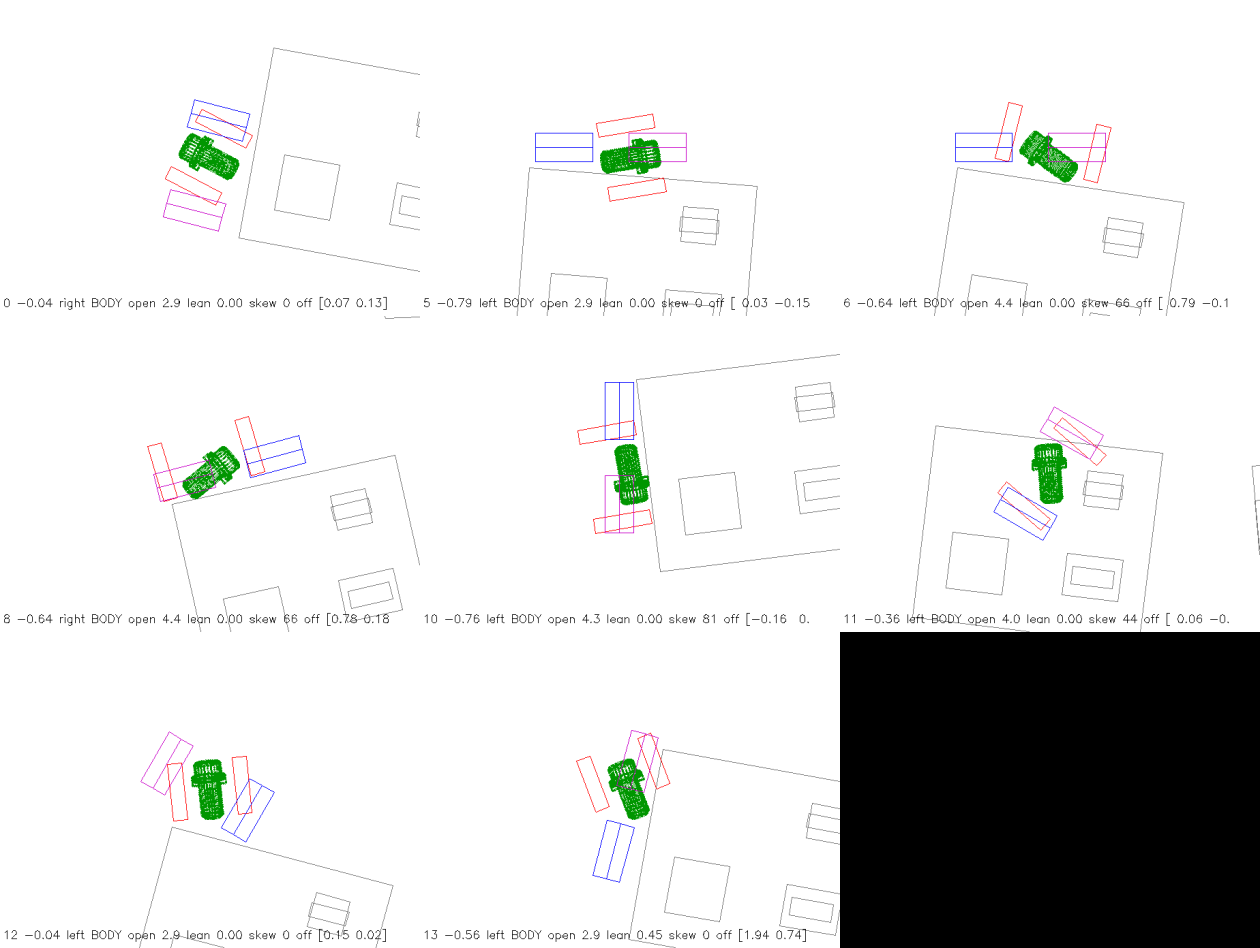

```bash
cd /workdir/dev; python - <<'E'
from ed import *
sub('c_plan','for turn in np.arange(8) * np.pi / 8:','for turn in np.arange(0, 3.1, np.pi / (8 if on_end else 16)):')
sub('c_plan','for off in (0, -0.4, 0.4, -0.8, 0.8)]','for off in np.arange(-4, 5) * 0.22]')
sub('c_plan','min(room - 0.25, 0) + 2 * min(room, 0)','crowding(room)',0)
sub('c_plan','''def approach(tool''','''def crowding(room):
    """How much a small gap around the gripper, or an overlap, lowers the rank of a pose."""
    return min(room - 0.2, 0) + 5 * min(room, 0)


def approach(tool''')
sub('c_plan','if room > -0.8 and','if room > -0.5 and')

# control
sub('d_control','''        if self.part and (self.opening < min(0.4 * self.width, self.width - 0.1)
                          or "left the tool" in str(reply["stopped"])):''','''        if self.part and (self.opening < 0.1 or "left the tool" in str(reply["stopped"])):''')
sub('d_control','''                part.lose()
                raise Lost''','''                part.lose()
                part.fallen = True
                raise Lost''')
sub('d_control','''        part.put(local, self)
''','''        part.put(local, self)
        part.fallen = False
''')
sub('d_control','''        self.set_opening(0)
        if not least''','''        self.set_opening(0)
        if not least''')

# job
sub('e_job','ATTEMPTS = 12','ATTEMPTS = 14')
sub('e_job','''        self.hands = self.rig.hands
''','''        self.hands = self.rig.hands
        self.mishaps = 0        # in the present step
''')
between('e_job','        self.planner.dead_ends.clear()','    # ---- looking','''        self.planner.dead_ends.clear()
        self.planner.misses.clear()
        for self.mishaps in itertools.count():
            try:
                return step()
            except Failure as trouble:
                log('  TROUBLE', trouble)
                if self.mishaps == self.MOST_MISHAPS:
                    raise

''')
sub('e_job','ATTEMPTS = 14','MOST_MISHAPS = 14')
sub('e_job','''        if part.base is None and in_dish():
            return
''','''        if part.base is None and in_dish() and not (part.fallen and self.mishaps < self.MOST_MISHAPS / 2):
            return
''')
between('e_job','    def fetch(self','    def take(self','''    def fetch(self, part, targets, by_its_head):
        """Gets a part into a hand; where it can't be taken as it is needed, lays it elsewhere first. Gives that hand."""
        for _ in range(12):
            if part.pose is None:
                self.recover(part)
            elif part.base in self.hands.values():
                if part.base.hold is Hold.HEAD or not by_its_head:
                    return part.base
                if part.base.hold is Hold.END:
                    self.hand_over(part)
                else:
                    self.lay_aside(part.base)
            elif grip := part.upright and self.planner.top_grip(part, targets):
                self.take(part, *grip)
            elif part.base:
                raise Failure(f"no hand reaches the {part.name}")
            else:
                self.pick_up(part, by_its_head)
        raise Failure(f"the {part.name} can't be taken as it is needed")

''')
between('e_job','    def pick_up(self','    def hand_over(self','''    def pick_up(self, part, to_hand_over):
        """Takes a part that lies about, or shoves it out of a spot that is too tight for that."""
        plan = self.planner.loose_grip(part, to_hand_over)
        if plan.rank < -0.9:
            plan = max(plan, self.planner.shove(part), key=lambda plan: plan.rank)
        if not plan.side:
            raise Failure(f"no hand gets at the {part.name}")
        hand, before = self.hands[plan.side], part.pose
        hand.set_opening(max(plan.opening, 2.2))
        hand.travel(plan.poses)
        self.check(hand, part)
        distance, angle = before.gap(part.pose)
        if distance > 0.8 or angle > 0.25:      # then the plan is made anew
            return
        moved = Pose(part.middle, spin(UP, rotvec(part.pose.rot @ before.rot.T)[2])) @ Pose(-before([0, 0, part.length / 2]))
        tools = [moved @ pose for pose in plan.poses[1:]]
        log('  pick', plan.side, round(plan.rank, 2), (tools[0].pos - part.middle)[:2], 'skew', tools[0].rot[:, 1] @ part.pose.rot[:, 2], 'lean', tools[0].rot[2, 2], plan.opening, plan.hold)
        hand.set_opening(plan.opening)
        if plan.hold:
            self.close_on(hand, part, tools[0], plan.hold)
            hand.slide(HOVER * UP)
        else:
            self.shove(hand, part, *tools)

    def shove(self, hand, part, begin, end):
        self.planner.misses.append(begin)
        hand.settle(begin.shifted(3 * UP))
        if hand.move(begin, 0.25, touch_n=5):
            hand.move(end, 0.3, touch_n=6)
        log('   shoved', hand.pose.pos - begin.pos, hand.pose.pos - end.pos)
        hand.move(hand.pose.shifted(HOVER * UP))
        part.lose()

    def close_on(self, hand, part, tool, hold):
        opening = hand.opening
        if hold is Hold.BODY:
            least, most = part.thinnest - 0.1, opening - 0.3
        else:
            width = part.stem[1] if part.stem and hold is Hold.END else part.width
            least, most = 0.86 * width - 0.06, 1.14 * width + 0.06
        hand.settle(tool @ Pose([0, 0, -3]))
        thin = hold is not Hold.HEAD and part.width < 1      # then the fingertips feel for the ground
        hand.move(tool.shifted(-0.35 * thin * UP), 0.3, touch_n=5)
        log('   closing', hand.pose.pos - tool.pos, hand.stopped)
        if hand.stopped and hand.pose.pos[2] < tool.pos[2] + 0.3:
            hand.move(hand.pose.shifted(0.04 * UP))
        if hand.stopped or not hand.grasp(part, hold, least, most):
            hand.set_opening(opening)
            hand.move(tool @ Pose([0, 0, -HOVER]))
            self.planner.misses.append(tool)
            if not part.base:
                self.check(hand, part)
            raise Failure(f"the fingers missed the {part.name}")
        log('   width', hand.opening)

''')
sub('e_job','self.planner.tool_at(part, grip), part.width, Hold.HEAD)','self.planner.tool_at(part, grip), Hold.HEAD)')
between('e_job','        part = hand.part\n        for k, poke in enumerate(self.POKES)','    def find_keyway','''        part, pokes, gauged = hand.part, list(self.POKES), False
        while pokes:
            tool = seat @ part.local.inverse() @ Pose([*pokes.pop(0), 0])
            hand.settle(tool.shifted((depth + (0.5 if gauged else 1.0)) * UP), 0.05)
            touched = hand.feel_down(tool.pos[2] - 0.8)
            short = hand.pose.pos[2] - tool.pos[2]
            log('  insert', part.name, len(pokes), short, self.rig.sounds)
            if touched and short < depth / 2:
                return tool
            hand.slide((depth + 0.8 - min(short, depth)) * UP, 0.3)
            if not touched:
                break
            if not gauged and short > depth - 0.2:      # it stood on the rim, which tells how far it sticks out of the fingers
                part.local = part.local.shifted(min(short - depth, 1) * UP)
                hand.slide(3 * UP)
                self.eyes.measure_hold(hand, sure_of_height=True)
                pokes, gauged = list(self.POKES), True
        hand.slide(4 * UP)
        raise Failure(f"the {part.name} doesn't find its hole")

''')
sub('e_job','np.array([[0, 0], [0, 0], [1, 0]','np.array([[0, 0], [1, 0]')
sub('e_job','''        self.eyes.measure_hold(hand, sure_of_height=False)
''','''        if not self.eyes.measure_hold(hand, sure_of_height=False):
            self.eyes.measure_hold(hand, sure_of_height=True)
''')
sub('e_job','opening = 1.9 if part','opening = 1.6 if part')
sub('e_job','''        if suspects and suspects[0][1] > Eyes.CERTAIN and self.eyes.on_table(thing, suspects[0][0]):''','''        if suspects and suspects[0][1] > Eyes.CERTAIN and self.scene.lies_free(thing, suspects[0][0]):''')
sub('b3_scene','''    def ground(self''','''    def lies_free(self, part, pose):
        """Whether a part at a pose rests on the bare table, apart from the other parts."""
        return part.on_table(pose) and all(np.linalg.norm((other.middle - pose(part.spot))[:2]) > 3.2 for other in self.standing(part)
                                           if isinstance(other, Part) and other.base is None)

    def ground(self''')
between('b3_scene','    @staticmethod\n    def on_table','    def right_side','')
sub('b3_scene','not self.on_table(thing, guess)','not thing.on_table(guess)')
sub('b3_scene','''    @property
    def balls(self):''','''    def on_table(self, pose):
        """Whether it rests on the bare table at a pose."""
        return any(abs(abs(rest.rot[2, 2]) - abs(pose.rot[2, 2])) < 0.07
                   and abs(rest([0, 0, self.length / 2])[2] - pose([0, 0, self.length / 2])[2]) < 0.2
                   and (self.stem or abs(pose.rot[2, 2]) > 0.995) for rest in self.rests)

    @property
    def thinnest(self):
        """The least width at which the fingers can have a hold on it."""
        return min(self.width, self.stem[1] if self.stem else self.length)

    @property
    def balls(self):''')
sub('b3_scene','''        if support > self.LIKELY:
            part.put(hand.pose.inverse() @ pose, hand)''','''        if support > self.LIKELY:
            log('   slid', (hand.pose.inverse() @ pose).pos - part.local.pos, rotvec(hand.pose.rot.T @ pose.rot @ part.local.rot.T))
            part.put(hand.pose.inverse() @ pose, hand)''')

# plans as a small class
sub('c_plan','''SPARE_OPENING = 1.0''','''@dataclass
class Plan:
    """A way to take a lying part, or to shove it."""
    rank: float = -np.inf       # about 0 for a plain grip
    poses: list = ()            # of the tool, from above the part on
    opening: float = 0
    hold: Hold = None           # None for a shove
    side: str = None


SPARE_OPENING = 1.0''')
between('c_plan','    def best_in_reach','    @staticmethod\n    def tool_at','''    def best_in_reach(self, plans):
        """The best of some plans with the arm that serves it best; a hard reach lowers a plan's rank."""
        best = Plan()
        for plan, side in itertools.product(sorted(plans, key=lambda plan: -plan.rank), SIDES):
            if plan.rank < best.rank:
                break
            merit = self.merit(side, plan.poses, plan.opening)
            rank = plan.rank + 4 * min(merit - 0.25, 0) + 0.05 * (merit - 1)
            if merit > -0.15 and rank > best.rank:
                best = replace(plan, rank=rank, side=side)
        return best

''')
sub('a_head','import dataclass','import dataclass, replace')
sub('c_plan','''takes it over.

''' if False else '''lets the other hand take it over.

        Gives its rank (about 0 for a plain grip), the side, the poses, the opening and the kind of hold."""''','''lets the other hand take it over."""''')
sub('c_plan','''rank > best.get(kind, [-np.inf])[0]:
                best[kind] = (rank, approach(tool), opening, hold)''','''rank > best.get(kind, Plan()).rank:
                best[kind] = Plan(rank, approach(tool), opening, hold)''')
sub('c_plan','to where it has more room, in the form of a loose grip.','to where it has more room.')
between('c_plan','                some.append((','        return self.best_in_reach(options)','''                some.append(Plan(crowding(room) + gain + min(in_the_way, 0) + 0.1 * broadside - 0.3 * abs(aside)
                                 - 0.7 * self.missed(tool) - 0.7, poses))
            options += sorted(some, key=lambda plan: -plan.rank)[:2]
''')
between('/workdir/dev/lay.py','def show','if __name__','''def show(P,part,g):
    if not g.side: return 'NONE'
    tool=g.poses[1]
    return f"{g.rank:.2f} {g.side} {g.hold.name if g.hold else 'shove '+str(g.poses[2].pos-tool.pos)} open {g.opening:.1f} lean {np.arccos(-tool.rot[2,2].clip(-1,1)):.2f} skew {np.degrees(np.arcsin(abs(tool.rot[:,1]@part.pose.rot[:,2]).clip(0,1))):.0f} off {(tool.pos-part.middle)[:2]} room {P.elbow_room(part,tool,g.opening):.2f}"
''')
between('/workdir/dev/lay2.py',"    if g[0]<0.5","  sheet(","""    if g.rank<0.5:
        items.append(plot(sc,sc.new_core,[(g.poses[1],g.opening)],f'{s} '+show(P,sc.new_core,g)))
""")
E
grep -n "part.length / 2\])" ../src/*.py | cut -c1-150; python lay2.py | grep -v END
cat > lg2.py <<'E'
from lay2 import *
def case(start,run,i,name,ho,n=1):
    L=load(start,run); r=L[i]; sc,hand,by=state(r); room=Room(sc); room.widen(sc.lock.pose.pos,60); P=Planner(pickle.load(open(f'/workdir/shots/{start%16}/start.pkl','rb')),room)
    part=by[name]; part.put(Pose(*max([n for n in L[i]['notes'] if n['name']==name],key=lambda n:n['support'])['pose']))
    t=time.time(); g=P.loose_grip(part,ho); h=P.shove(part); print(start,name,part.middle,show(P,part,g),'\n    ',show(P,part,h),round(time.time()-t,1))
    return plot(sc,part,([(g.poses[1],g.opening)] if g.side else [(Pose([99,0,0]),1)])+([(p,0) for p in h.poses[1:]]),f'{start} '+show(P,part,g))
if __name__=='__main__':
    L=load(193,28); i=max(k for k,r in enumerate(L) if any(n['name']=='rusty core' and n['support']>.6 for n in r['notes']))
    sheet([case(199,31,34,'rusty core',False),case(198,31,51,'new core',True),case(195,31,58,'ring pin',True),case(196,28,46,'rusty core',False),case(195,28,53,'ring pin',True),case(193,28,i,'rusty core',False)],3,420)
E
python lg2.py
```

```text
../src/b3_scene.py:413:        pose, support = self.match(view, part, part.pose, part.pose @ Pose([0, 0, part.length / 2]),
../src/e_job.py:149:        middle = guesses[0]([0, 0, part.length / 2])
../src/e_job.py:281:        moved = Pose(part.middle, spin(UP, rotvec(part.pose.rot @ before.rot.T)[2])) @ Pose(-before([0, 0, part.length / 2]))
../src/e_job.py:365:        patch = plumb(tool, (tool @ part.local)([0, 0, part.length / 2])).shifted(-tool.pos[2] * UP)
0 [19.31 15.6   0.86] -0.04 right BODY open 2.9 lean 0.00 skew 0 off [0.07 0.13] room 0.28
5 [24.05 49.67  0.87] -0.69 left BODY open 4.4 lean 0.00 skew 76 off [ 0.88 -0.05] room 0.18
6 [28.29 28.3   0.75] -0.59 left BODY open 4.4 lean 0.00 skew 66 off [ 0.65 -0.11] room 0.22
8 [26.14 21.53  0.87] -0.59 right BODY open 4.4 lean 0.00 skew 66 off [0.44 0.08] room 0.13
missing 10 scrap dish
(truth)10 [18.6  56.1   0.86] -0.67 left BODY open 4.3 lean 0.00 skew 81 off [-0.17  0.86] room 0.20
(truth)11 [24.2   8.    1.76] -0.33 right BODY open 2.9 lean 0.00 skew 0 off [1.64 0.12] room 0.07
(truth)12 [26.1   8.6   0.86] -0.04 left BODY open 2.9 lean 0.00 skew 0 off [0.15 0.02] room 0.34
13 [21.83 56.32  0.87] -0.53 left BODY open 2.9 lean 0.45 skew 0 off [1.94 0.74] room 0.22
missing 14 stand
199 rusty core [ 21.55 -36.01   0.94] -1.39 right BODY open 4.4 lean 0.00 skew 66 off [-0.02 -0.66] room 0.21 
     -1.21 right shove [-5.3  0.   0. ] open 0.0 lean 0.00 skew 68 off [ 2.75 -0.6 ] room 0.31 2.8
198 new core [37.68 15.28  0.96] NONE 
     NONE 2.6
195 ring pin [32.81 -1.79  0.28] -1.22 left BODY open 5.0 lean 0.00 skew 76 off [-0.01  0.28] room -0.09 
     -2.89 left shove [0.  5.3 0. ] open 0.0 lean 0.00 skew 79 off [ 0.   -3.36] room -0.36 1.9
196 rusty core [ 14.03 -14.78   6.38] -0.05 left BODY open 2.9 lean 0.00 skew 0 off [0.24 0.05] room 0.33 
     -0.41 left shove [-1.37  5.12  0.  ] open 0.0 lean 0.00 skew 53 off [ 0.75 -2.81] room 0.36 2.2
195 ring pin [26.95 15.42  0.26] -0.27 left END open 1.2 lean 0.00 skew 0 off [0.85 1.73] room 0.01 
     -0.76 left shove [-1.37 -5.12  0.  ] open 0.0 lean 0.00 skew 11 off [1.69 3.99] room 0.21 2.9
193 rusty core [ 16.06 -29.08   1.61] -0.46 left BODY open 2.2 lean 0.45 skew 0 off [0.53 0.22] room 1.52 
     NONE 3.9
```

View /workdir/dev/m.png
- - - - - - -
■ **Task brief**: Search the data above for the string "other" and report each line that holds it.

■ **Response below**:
        """Whether a part at a pose rests on the bare table, apart from the other parts."""
        return part.on_table(pose) and all(np.linalg.norm((other.middle - pose(part.spot))[:2]) > 3.2 for other in self.standing(part)
                                           if isinstance(other, Part) and other.base is None)
''' if False else '''lets the other hand take it over.
        Gives its rank (about 0 for a plain grip), the side, the poses, the opening and the kind of hold."""''','''lets the other hand take it over."""''')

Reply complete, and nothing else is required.